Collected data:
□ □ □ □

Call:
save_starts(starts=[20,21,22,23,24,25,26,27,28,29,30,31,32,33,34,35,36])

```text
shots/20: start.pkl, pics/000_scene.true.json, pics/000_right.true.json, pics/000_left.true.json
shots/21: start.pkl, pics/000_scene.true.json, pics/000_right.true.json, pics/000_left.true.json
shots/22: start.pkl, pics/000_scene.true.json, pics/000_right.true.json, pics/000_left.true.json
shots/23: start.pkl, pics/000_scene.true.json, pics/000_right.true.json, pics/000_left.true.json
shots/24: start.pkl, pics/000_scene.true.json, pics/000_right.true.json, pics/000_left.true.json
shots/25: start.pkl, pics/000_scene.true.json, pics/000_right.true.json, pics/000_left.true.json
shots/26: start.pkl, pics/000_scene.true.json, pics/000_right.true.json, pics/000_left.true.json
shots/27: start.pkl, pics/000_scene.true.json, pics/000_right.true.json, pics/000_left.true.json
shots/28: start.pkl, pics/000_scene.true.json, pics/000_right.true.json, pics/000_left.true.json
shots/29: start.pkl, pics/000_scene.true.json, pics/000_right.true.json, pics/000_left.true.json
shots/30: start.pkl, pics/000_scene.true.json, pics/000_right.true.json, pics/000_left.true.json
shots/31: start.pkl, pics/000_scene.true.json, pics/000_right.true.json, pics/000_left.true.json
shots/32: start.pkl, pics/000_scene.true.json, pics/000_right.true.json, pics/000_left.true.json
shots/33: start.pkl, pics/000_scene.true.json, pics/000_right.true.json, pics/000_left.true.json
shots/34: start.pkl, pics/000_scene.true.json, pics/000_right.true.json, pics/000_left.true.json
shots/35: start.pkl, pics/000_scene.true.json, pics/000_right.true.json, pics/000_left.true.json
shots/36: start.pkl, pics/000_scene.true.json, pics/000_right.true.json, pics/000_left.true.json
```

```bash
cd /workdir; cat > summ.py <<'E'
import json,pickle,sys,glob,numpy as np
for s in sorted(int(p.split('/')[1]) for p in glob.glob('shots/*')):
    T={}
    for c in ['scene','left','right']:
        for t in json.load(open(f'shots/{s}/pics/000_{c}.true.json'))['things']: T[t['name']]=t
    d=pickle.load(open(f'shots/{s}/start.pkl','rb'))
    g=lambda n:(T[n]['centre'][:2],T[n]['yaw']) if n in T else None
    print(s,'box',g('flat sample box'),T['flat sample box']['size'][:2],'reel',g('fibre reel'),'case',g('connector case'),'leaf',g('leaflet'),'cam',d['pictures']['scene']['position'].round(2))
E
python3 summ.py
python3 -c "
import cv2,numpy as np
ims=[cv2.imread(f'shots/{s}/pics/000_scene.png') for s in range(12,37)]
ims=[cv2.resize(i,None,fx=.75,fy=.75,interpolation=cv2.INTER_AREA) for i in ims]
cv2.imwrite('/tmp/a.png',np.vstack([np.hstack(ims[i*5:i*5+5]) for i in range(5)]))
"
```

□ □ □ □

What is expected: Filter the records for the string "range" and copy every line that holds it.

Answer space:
ims=[cv2.imread(f'shots/{s}/pics/000_scene.png') for s in range(12,37)]
cv2.imwrite('/tmp/a.png',np.vstack([np.hstack(ims[i*5:i*5+5]) for i in range(5)]))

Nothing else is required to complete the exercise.